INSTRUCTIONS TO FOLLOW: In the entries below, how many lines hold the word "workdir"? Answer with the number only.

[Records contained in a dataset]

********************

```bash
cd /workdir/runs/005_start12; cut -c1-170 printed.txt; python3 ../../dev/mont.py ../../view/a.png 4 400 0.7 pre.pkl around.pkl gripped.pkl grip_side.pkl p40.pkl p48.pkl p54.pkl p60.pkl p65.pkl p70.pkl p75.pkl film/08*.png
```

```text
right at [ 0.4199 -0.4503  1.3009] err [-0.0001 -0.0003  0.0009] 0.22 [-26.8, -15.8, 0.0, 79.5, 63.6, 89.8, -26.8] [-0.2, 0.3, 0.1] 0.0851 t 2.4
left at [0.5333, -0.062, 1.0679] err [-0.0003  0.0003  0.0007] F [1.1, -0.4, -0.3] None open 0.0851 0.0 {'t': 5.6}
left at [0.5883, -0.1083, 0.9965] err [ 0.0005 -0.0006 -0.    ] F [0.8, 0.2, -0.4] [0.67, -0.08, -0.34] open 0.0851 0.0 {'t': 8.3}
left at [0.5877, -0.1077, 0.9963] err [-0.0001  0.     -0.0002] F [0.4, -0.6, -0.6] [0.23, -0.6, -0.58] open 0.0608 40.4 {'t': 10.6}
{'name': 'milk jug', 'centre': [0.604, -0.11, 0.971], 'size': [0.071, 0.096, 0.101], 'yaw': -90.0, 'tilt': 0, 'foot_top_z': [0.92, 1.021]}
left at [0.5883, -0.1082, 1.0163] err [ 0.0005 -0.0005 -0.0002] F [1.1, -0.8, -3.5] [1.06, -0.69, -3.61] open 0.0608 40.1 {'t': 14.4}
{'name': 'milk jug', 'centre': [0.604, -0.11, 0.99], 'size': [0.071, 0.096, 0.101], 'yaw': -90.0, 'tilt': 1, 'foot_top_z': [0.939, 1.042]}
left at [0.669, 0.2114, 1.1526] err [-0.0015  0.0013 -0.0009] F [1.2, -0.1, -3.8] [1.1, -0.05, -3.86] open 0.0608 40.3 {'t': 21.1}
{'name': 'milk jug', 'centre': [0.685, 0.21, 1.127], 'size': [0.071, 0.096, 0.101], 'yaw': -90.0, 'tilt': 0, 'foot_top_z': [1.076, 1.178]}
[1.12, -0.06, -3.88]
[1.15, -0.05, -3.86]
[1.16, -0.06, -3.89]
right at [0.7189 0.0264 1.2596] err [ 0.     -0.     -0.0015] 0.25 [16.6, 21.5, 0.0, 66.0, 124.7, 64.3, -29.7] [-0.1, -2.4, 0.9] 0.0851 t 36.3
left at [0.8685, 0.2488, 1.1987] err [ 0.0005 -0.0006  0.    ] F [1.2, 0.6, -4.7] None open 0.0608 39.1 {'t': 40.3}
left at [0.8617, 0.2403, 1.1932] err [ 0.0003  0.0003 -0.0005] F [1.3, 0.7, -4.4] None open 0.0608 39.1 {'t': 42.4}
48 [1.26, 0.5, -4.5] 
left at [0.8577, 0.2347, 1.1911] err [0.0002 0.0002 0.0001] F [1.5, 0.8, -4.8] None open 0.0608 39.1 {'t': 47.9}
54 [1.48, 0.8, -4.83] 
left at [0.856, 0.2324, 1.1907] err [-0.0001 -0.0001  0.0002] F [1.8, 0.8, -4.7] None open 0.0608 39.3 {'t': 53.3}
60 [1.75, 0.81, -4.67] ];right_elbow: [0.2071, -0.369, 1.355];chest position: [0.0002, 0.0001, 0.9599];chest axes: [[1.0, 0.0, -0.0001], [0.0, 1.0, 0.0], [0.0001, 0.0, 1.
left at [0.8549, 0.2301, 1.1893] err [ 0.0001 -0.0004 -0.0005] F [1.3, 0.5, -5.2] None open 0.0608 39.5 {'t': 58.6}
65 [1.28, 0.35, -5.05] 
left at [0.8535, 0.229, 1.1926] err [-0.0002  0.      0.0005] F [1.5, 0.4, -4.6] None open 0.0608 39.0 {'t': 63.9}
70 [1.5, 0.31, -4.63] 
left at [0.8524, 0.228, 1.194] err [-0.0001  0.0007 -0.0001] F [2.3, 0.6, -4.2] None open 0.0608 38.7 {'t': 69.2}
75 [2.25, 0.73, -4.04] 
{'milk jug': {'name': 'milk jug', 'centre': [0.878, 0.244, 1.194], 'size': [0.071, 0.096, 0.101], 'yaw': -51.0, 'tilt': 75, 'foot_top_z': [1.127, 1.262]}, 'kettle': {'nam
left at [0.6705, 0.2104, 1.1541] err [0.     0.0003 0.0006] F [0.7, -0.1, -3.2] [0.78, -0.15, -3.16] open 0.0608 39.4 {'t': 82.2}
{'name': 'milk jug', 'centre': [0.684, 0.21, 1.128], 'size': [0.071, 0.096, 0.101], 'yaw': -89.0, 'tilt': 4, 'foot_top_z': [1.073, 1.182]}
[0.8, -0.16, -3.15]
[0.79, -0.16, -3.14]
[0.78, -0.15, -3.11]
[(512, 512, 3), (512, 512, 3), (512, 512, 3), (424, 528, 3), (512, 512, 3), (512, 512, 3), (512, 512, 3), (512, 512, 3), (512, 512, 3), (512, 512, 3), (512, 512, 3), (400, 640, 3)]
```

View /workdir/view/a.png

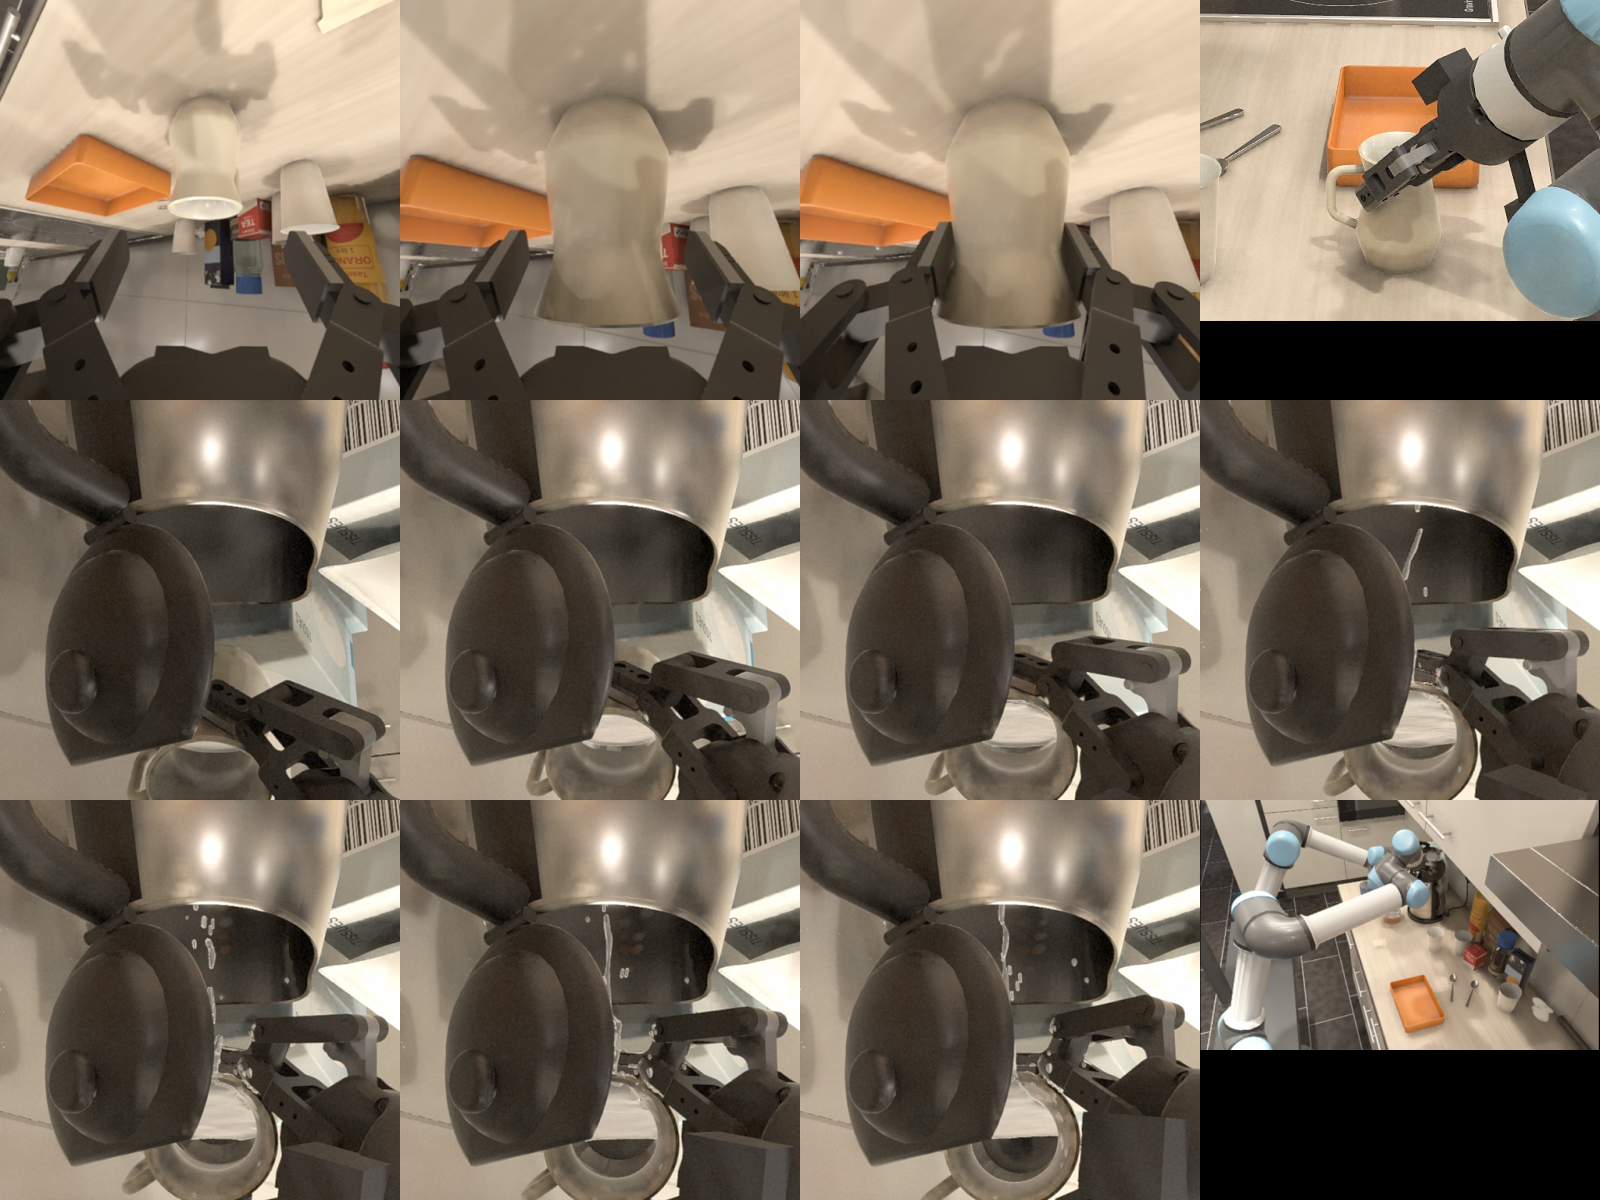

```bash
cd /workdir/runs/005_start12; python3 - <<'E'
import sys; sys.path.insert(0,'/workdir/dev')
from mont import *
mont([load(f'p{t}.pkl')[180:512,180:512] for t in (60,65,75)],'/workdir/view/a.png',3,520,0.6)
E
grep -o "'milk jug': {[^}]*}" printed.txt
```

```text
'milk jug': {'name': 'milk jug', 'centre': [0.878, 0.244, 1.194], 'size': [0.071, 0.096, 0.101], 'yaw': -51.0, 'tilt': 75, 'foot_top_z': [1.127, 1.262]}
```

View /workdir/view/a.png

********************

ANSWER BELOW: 6